Local Natives: Tiny Desk Concert
Around this time last spring, the NPR Music staff sat around talking about bands we wanted to book for our daytime party at South by Southwest 2010. Those discussions get fairly heated: We're all pulling for our favorites, so coming to a consensus about a band can be as difficult as agreeing on a pizza topping. One band we all got behind pretty quickly was Local Natives.
Since the group's set at SXSW, it's been fun watching Local Natives flourish from a little-known opening act to one of the breakout artists of 2010. The band's well-deserved rise culminated in headlining shows, a prominent gig at Bonnaroo and an album, Gorilla Manor, that found its way onto many best-of-the-year lists. We caught up with Local Natives again late last year, near the end of a tour, and invited the group to the NPR Music offices for a stirring acoustic set behind the Tiny Desk.

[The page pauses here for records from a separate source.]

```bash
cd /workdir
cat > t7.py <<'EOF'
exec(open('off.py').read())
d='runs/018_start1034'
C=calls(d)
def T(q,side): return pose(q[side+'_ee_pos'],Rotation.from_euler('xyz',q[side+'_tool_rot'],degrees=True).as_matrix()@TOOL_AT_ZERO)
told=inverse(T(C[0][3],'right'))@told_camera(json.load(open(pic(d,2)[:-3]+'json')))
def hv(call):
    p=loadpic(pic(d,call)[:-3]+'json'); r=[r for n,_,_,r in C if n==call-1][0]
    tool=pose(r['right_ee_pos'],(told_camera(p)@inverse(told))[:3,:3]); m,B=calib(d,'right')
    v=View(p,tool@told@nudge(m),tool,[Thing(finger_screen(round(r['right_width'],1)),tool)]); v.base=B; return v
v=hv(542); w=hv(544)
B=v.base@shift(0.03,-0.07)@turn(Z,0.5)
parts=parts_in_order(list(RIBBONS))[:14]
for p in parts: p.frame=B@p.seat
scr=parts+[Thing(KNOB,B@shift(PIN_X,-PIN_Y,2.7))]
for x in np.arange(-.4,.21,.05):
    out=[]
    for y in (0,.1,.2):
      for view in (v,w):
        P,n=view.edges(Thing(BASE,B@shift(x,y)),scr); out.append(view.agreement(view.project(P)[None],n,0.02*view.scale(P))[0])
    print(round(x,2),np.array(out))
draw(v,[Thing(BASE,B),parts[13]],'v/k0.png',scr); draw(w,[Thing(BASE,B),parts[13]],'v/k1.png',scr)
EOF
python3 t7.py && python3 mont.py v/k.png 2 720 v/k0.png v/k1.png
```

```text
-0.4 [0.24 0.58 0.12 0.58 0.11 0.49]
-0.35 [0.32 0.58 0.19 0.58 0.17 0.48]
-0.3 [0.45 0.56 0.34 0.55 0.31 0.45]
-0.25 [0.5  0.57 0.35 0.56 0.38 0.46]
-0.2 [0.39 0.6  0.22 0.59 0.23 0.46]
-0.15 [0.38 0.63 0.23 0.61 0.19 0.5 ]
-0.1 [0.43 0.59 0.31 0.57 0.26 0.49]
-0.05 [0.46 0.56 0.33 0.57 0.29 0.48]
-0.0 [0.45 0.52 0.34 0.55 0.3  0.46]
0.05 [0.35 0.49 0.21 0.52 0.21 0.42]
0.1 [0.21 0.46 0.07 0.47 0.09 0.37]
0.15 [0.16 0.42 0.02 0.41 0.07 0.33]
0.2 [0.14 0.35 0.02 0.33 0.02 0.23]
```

The L.A.-based quintet — Taylor Rice, Kelcey Ayers, Ryan Hahn, Andy Hamm and Matt Frazier — plays buoyant, infectious songs that brim with sunny melodies and three-part harmonies sung with gentle grace. Local Natives' joyful mix of inventive indie-rock arrangements, clattering Afrobeat rhythms and euphoric chamber-pop harmonies may be what invites listeners in, but the lyrics contain just as much depth and nuance.
The band's yearning set-closer, the soaring "Airplanes," is dedicated to Ayers' deceased pilot grandfather, and the song practically bursts with evocative images — a desk, a set of chopsticks from Japan, a worn encyclopedia — that help listeners piece together what the man was like. When performed in such an intimate and unadorned performance space, that catchy and contemplative song highlights the strength of Local Natives' songwriting and musicianship. It also points to a promising future.